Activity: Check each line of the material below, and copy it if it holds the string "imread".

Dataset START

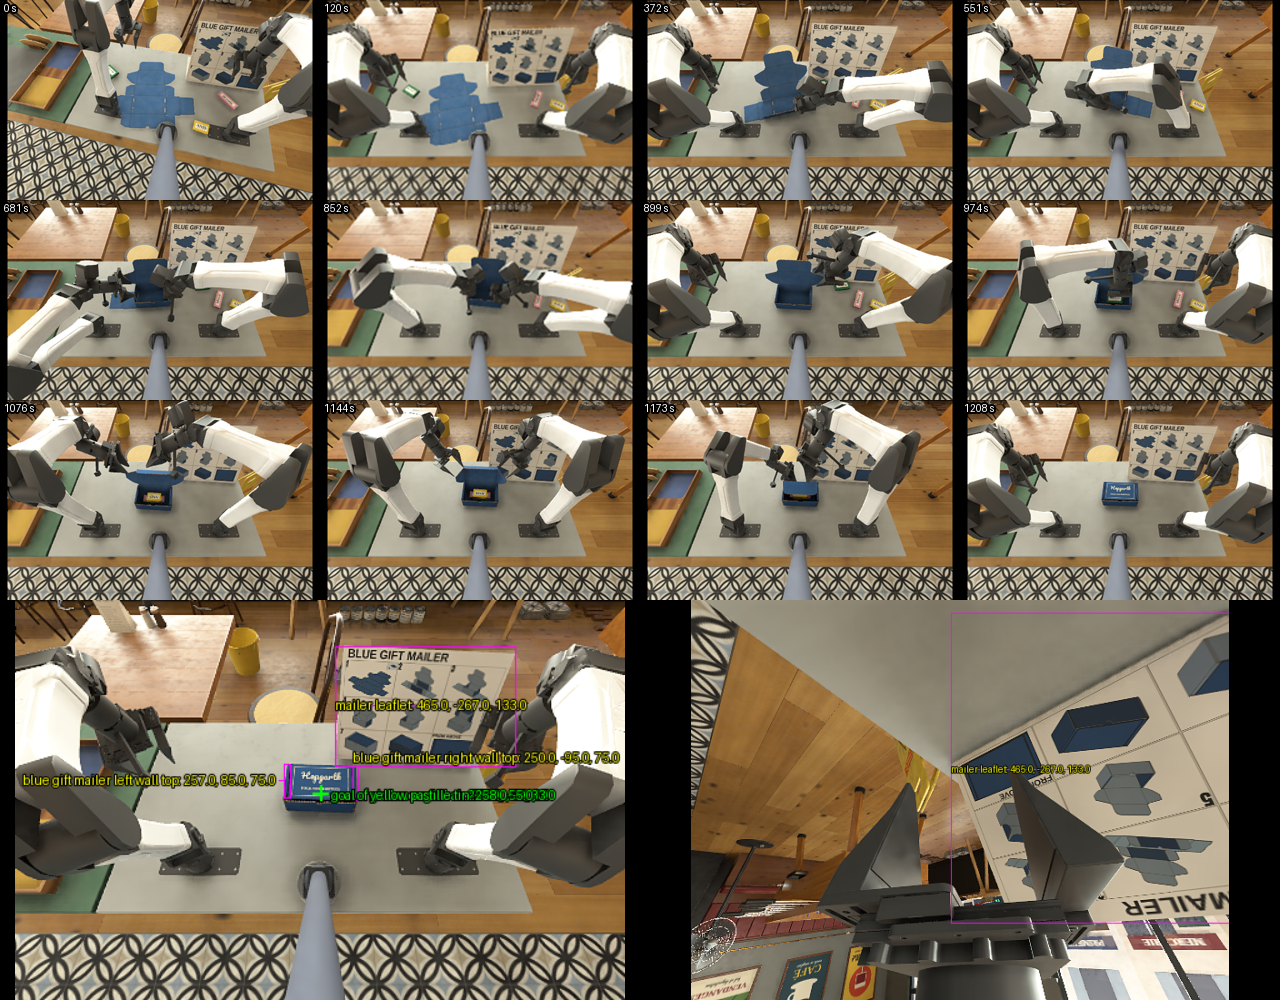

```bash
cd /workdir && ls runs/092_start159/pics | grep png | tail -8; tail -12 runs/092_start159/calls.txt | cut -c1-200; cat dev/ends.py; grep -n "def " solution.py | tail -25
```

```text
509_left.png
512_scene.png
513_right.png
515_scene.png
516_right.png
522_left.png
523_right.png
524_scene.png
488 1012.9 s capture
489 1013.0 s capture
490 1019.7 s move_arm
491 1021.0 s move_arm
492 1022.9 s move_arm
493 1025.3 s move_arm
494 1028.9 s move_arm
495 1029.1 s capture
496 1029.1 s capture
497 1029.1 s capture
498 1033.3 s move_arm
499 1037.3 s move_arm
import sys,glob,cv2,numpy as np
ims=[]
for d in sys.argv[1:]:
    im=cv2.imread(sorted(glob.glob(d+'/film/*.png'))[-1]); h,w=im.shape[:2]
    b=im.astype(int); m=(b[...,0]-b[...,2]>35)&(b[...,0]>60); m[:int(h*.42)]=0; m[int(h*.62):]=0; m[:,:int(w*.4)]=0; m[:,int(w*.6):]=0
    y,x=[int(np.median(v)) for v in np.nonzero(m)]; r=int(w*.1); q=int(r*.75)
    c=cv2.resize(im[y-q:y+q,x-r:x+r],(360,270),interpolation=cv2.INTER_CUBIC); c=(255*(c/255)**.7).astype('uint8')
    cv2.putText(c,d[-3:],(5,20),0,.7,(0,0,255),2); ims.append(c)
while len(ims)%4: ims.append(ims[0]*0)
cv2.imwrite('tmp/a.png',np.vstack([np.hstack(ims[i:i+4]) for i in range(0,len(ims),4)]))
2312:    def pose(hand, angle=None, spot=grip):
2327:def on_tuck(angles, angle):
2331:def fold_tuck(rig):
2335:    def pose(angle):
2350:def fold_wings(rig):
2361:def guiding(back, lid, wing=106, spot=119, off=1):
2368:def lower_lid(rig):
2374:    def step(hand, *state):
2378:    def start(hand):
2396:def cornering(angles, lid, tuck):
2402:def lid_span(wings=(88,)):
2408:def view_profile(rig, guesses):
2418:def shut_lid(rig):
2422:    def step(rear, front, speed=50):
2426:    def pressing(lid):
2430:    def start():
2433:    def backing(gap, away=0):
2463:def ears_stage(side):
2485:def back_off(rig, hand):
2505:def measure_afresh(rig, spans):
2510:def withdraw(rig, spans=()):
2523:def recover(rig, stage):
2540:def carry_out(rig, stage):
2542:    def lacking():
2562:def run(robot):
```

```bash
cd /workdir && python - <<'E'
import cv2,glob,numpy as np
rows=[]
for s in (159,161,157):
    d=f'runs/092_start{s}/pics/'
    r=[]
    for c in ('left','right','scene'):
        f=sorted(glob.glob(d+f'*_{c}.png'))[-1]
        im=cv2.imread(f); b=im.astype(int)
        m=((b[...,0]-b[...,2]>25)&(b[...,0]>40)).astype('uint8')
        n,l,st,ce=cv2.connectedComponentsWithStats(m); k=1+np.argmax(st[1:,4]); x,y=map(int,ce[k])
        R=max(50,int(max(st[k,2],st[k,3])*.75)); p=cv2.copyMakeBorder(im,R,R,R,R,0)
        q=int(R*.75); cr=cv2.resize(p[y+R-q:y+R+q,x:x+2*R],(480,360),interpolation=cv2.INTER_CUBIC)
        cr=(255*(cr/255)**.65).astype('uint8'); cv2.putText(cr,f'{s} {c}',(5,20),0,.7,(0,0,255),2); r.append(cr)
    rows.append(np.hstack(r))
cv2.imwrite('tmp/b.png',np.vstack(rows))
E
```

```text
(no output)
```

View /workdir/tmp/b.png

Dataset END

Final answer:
    im=cv2.imread(sorted(glob.glob(d+'/film/*.png'))[-1]); h,w=im.shape[:2]
        im=cv2.imread(f); b=im.astype(int)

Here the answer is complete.